This refreshing take on the women who were murdered by Jack the Ripper offers new insight into their lives while highlighting the striking inaccuracies in the handling of their deaths.

Polly, Annie, Elizabeth, Catherine and Mary-Jane. Five women who never met each other had one thing in common: the fact they were all murdered in 1888 by the same person – a name which still continues to fascinate as to who his identity really was: Jack the Ripper.

But this fascinating and highly detailed book by Hallie Rubenhold doesn’t focus on the manner of these women’s deaths but how they lived from birth to death, while clarifying some of the inaccuracies surrounding the fact they were all prostitutes which is why Jack the Ripper committed his horrendous crimes.

Taking the reader through each of these women’s lives, it is a book filled with heartbreaking tragedy as each of them struggled with poverty, homelessness, alcoholism and abusive relationships that was a common occurrence for many people of the era – particularly for the working class. But on a wider scale, The Five also examines society at the time offering a sympathetic if grim focus of just how appalling the quality of life was for many people of that time.

Written with style, grace and immense detail, Rubenhold highlights just how much these women suffered and were so easily dismissed by the men investigating their deaths and the factual inaccuracies reported by the newspapers that makes the reader feel angry on the behalf of Polly,Annie, Elizabeth, Catherine and Mary-Jane. The way in which they each felt like they had no other option but to wonder the street aimlessly when there were actual other ways in which they could have lived their lives is utterly tragic to read about.

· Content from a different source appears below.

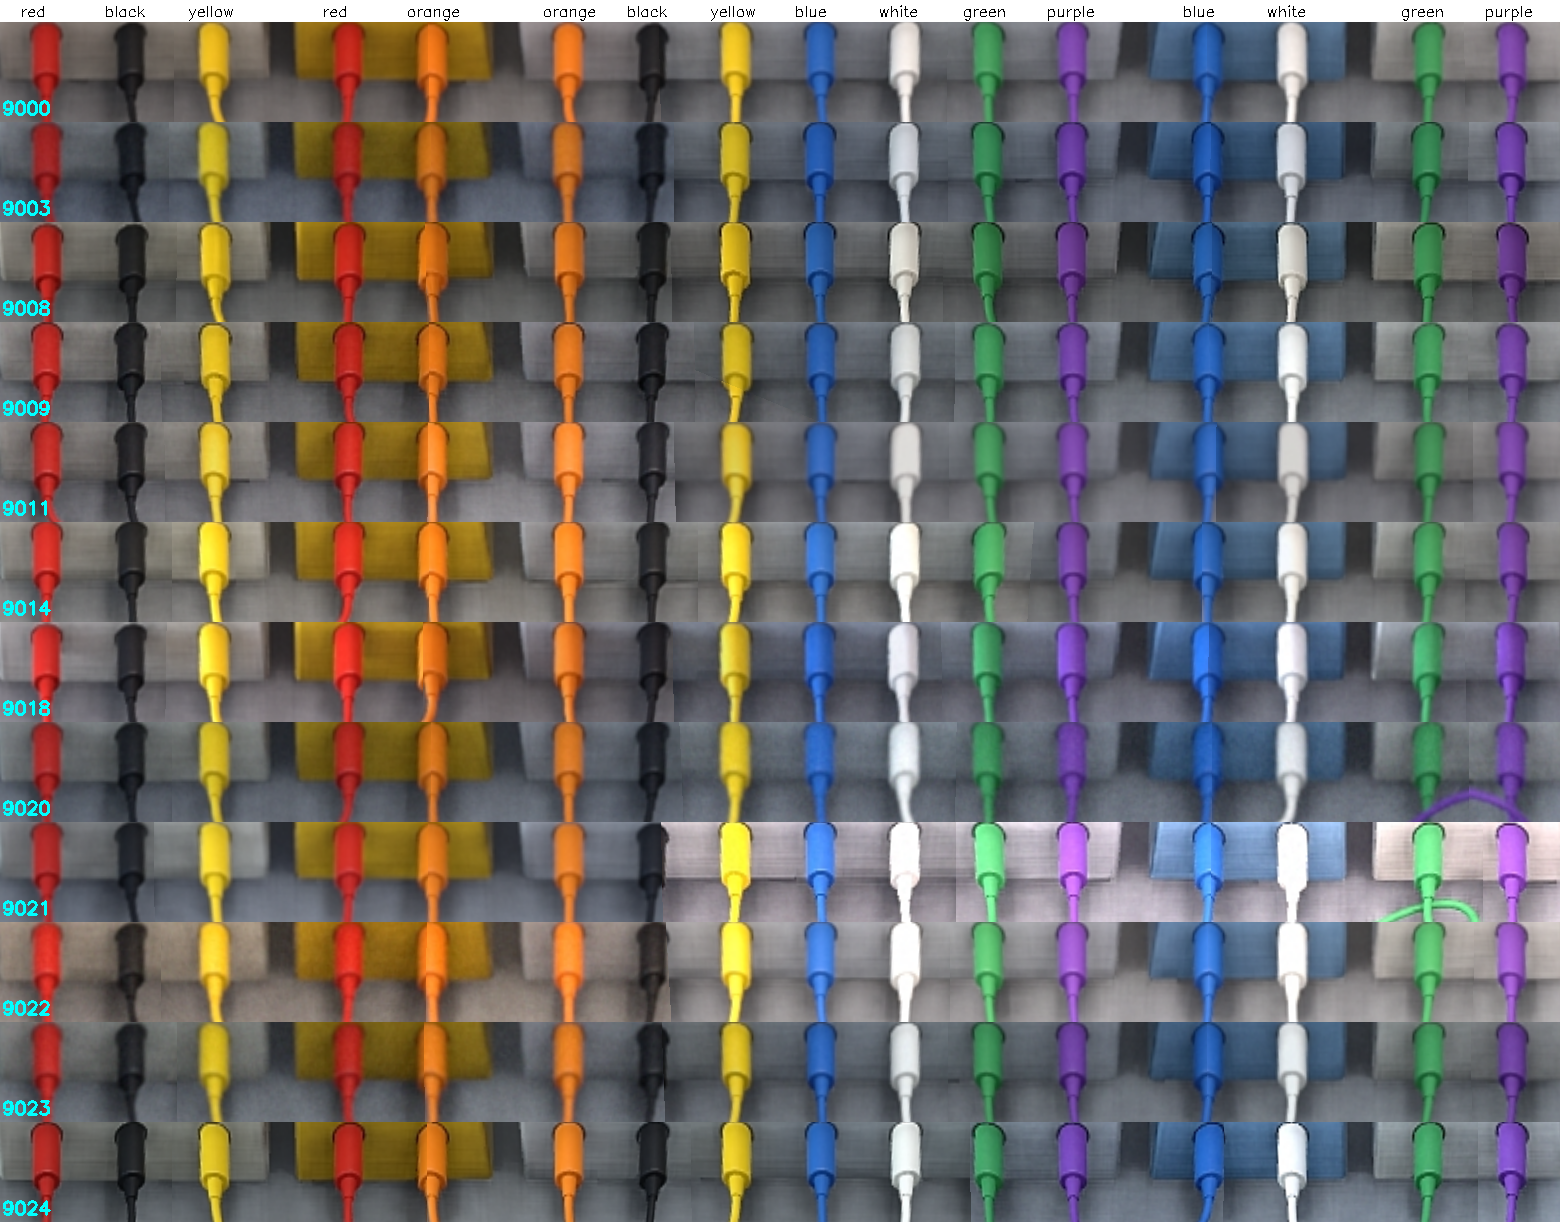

But Rubenhold also quite rightly points out that our ongoing fascination with Jack the Ripper is wrong on so many levels but particularly as she says in the conclusion “by embracing him we embrace the set of values that surrounded him in 1888 which teaches women they are of a lesser value and can be expected to be dishonoured and abused.” A powerful message to finish a powerful read on. It is enough to make you question just why Jack the Ripper is still so fascinating when his victims are literally more or less dismissed in the story as just being “prostitutes” which could have a variety of meanings as once again Rubenhold points out.

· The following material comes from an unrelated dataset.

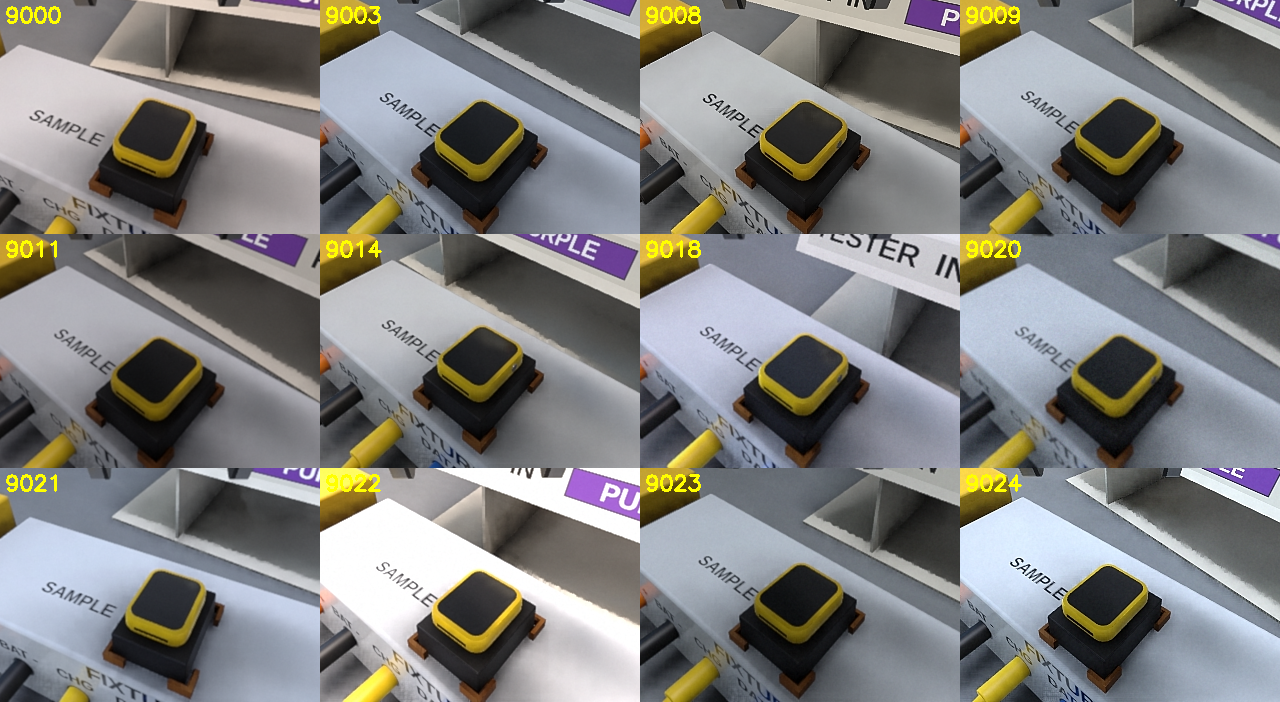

Overall, it is a powerful and important read that offers new depth to a mystery that will never be solved. But by giving the women at the centre of the Jack the Ripper case a chance to be recognised and their stories given new life, perhaps it will make those fascinated with the case a reason to pause and think again with clearer judgement about these victims.

By Emma Clarendon

The Five: The Untold Lives of the Women Killed by Jack the Ripper is available now.